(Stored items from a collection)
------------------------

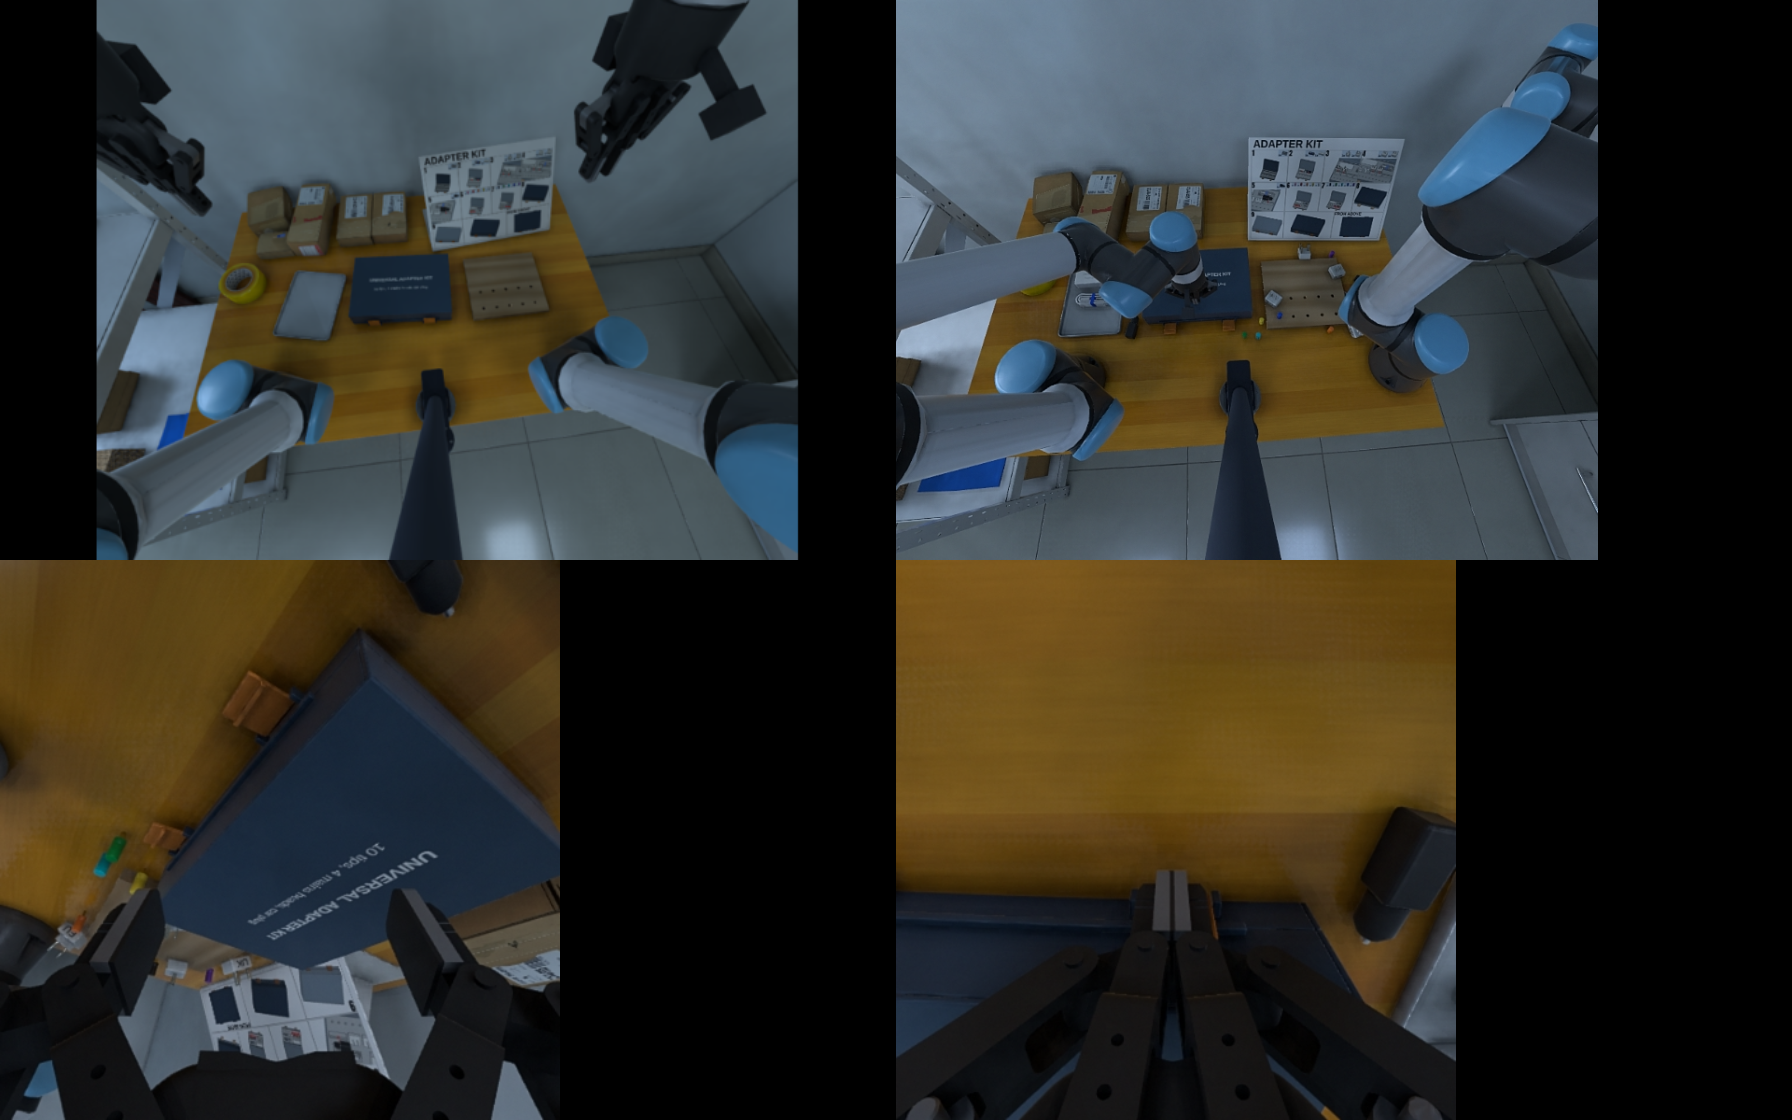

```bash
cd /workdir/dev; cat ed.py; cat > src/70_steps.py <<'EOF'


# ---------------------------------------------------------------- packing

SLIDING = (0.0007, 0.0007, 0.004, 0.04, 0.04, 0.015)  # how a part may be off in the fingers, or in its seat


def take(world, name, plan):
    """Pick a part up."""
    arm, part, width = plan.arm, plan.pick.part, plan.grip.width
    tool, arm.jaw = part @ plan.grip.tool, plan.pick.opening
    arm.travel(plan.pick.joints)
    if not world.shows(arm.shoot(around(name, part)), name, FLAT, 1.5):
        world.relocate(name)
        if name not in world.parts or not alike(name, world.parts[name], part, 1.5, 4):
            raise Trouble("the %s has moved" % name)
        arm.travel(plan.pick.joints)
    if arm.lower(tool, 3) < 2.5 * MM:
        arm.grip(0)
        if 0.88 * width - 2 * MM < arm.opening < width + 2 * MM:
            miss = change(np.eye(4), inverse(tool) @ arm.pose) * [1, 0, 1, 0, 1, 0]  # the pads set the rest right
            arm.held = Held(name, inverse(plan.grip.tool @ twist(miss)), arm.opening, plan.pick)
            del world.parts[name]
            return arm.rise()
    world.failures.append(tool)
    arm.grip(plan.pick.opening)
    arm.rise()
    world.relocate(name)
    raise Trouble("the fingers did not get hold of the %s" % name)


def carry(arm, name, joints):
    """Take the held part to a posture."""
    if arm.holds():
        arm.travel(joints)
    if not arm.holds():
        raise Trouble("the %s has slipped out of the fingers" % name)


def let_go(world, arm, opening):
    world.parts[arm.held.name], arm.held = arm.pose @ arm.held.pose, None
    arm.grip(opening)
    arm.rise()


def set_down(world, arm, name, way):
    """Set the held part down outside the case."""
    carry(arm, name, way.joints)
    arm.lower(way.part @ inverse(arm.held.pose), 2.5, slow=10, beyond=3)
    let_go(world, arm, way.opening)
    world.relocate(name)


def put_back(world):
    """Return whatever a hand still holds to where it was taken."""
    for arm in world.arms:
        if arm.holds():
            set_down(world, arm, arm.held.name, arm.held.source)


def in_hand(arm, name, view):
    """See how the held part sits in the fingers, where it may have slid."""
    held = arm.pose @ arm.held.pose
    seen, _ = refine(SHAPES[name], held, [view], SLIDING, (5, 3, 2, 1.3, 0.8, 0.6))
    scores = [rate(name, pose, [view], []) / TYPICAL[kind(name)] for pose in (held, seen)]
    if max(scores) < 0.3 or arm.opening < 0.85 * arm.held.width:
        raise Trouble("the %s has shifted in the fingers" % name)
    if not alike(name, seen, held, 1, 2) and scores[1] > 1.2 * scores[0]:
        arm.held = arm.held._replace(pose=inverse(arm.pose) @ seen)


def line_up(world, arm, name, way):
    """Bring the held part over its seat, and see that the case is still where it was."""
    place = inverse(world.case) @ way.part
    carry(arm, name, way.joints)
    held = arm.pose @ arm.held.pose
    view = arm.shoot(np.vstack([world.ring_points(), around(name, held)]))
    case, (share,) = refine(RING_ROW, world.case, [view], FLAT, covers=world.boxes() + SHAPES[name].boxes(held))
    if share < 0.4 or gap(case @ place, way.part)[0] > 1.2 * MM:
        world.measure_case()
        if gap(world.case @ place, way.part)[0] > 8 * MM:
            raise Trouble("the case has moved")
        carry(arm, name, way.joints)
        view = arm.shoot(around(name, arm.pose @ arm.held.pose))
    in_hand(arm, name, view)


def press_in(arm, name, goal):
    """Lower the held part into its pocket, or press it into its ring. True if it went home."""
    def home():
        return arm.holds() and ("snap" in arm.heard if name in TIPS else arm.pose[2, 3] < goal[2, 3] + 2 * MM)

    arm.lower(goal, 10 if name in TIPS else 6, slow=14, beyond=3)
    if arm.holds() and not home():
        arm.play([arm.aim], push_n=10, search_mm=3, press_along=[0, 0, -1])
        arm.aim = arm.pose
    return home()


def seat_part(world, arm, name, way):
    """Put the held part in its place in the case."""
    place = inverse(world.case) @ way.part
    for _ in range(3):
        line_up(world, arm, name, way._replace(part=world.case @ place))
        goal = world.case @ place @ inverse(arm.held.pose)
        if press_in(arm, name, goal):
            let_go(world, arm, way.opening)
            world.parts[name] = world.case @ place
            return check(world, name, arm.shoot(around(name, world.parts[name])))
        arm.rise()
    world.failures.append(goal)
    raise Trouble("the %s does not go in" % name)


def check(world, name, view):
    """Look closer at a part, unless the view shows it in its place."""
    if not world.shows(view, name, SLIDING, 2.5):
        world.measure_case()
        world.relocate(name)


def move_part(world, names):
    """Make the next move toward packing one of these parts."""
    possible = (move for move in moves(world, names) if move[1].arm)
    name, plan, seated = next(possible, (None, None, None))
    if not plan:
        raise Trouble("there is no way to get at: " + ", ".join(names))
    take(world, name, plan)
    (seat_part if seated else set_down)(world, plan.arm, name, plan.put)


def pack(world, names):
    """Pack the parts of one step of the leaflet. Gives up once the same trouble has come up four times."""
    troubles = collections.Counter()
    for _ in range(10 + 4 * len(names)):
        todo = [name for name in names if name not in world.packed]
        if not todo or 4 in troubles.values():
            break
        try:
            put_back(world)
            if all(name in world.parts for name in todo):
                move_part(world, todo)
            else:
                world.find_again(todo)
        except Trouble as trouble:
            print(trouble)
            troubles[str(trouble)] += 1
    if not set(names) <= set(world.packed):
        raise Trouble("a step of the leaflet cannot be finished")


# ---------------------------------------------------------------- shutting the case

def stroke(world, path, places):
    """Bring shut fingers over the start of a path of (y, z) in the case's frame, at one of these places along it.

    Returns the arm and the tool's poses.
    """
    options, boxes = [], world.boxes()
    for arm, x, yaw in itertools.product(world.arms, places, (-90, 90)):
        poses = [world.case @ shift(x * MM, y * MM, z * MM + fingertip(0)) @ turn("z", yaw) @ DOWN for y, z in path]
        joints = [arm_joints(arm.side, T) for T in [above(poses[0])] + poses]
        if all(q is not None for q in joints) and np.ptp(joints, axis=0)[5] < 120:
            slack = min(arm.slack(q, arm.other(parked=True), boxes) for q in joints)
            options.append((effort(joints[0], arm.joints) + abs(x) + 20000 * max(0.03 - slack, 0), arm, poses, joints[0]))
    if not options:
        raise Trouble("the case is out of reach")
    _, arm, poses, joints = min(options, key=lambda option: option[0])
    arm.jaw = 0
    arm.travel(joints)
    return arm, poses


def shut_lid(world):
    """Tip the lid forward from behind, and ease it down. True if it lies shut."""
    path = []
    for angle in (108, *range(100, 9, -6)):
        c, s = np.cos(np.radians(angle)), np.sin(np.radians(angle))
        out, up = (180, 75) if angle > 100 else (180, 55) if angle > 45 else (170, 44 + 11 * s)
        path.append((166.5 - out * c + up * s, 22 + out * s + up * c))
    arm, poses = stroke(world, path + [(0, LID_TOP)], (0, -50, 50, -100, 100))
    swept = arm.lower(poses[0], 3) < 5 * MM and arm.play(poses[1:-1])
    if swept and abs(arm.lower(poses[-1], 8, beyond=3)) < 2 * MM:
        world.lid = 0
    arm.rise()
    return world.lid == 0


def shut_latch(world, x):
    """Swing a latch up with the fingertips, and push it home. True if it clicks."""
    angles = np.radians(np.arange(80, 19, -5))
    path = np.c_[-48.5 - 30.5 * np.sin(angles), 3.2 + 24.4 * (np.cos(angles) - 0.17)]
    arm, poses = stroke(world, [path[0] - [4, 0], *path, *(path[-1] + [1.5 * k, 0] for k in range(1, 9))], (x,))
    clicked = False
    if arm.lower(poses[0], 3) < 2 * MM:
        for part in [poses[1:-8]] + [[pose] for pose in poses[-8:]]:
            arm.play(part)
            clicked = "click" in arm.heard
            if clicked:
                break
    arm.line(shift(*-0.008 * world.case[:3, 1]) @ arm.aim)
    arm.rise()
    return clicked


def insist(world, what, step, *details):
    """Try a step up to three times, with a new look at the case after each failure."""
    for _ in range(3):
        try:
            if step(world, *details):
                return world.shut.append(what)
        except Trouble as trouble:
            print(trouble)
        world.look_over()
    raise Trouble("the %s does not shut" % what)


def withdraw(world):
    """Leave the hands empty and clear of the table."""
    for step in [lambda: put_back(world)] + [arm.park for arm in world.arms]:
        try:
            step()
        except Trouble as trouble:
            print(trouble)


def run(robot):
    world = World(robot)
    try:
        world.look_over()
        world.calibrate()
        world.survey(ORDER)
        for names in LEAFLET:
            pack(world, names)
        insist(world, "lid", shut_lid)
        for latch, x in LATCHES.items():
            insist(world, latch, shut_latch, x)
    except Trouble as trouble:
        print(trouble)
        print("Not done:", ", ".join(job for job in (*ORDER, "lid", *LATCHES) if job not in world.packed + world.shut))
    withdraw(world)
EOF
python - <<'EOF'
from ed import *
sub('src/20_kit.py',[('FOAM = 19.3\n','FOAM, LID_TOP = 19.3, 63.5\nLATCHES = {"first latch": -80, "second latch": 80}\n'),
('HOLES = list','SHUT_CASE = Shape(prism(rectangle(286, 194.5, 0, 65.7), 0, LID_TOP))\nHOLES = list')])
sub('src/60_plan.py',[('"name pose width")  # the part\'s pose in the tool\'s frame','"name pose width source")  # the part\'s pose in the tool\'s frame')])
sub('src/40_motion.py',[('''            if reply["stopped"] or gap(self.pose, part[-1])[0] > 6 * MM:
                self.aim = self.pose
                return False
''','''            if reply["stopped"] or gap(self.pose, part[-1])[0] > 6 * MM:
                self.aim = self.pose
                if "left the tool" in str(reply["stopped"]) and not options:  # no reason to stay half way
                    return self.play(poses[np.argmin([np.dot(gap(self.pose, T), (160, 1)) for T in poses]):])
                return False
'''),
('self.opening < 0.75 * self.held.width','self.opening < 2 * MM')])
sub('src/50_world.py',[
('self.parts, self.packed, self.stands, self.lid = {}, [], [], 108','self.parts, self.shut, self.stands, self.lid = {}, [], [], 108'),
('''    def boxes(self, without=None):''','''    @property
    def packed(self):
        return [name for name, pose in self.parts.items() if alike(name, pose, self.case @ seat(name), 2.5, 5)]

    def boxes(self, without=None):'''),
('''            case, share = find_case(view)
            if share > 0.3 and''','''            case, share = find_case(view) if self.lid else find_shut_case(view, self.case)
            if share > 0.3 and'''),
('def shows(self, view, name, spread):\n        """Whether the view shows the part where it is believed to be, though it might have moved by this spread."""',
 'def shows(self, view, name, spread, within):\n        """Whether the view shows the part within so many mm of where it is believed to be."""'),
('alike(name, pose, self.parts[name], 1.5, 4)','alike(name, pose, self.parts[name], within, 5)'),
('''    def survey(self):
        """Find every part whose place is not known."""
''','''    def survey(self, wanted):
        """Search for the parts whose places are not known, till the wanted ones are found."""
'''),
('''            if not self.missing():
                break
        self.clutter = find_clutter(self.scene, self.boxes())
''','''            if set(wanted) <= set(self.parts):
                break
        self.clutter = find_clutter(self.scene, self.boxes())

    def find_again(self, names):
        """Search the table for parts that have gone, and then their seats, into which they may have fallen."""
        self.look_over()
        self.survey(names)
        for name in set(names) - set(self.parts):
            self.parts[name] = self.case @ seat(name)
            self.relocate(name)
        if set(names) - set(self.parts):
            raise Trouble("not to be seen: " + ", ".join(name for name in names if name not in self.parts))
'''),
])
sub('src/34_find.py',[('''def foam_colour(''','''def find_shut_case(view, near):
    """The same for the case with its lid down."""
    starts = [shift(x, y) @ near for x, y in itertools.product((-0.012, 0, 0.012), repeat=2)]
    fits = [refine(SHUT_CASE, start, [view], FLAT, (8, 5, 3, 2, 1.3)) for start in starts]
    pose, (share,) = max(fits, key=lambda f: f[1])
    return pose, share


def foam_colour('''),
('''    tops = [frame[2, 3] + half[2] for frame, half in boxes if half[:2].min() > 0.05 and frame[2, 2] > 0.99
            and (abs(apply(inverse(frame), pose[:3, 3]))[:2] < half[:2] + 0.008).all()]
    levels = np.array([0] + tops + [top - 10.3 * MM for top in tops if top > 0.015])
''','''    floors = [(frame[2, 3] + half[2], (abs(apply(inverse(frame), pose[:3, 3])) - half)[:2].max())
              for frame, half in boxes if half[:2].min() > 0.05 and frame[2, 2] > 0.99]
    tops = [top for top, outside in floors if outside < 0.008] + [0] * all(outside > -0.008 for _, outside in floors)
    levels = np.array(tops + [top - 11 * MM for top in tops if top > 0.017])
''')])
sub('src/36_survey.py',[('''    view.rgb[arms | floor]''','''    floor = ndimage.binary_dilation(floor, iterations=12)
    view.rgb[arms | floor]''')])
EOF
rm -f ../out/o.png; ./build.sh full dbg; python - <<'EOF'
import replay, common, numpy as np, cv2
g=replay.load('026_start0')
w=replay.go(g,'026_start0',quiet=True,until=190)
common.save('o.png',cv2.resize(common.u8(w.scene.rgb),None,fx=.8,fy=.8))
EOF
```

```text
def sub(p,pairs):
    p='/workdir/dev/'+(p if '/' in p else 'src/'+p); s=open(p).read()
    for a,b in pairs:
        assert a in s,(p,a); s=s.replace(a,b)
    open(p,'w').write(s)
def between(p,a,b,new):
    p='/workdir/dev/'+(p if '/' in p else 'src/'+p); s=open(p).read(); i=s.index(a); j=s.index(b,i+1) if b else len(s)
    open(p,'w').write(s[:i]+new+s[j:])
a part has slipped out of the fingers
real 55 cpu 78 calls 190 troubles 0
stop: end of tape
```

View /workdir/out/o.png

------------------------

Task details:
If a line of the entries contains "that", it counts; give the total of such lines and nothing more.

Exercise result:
2